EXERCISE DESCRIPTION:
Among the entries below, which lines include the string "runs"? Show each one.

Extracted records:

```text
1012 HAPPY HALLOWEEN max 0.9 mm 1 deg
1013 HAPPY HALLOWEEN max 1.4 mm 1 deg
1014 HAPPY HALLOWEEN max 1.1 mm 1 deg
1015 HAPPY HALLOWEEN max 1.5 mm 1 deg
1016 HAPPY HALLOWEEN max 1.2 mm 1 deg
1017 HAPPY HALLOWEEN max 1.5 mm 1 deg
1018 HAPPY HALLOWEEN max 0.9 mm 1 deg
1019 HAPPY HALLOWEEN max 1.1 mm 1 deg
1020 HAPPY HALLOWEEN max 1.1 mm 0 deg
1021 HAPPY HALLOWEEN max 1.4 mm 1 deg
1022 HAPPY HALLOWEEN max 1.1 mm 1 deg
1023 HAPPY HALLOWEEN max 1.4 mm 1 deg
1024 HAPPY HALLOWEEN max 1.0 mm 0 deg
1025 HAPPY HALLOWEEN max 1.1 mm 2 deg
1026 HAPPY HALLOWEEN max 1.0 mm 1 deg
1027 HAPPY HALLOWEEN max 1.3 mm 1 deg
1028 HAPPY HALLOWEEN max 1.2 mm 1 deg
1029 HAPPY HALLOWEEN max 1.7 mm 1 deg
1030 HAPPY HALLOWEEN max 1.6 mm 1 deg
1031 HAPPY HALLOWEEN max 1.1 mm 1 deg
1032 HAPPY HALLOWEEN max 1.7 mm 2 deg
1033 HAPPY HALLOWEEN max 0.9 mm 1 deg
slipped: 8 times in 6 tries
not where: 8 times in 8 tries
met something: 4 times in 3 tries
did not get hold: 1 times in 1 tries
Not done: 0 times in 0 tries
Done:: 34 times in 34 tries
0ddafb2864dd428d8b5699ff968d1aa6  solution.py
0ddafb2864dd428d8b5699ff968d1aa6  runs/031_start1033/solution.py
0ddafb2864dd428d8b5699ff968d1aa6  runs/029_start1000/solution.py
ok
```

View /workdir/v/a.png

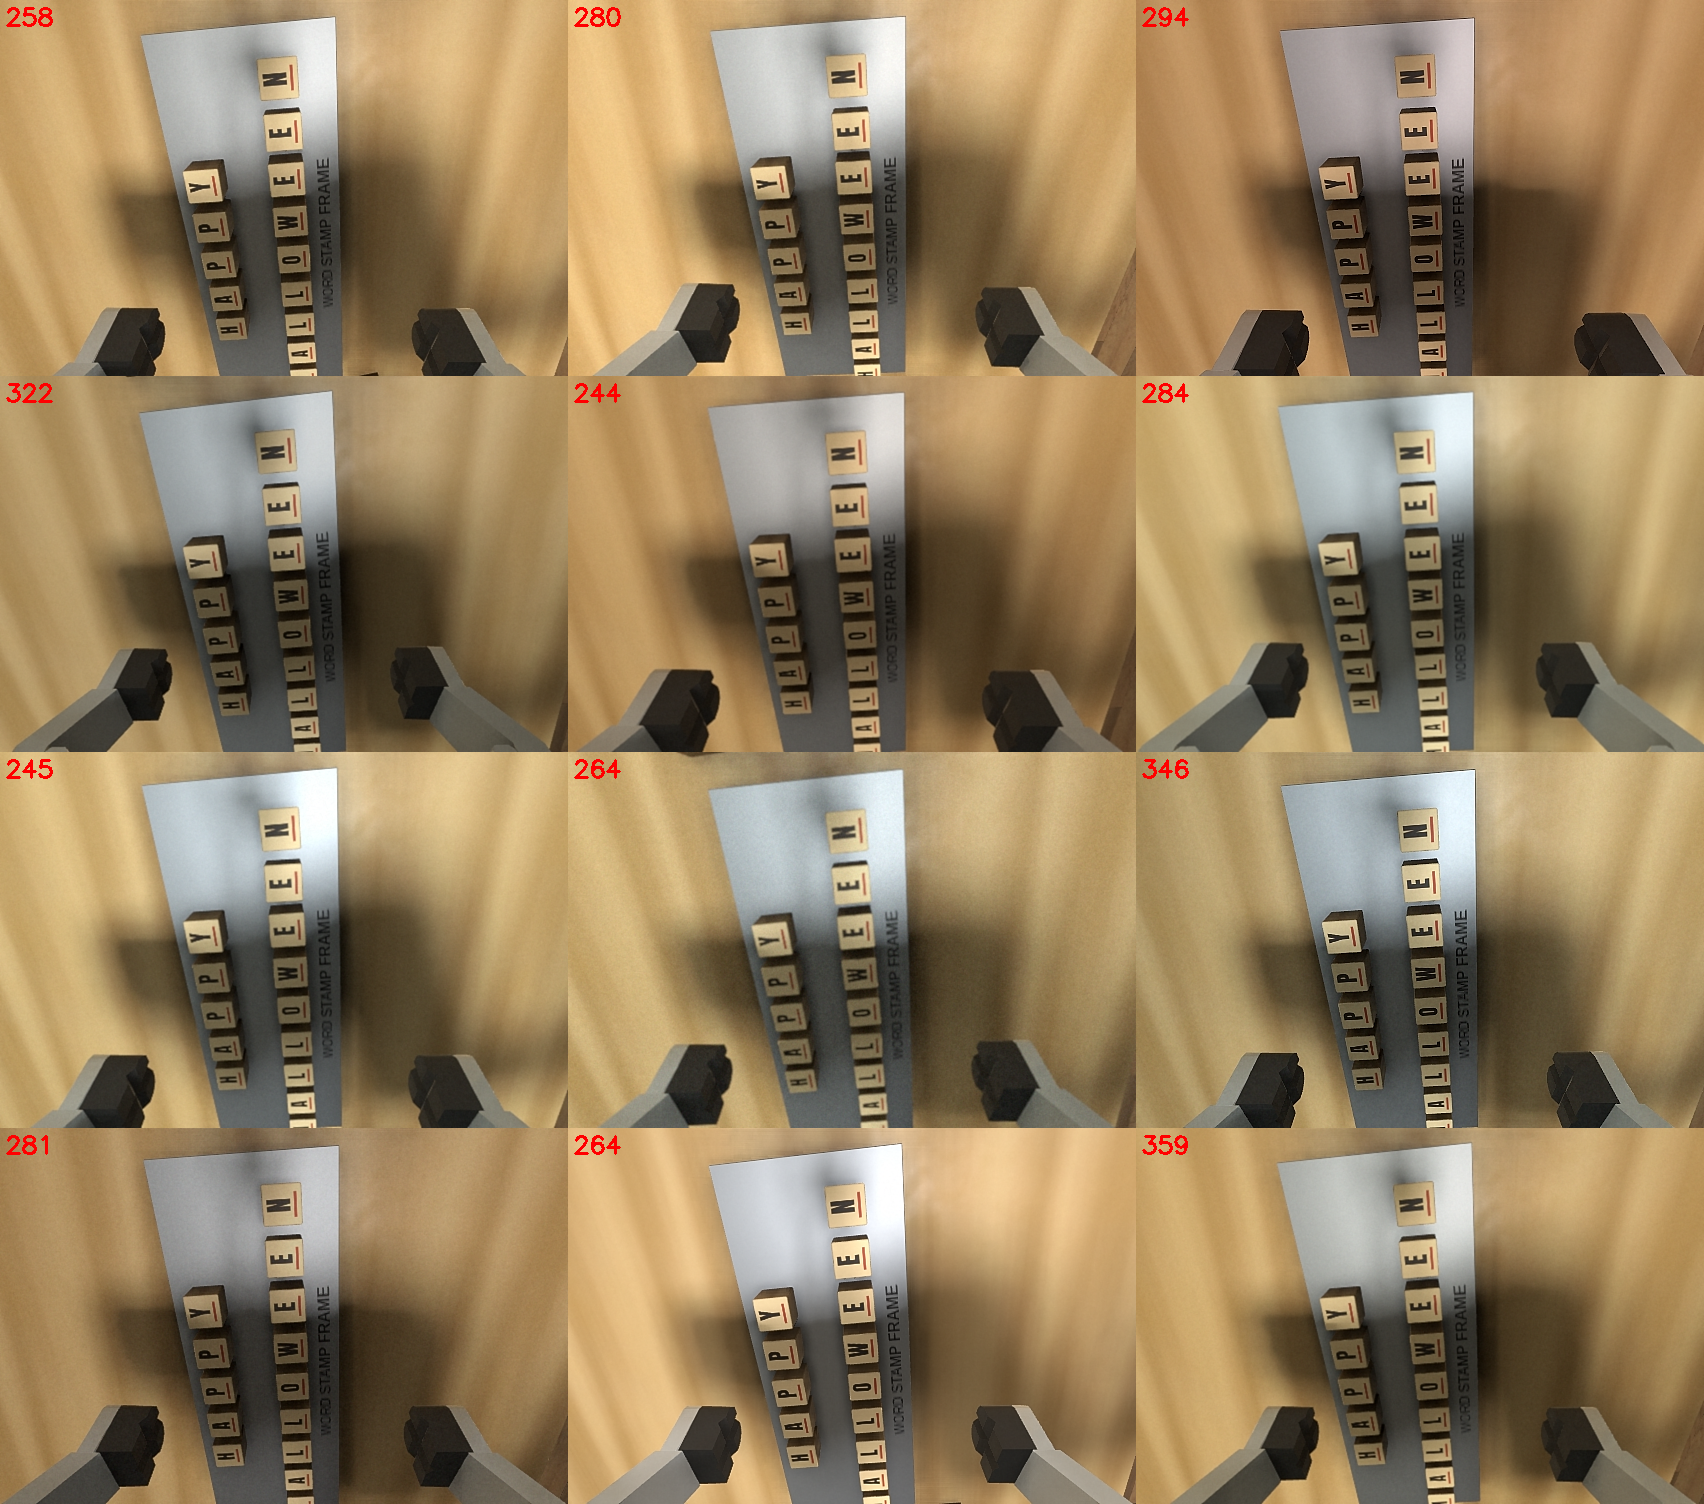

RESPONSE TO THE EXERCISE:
0ddafb2864dd428d8b5699ff968d1aa6  runs/031_start1033/solution.py
0ddafb2864dd428d8b5699ff968d1aa6  runs/029_start1000/solution.py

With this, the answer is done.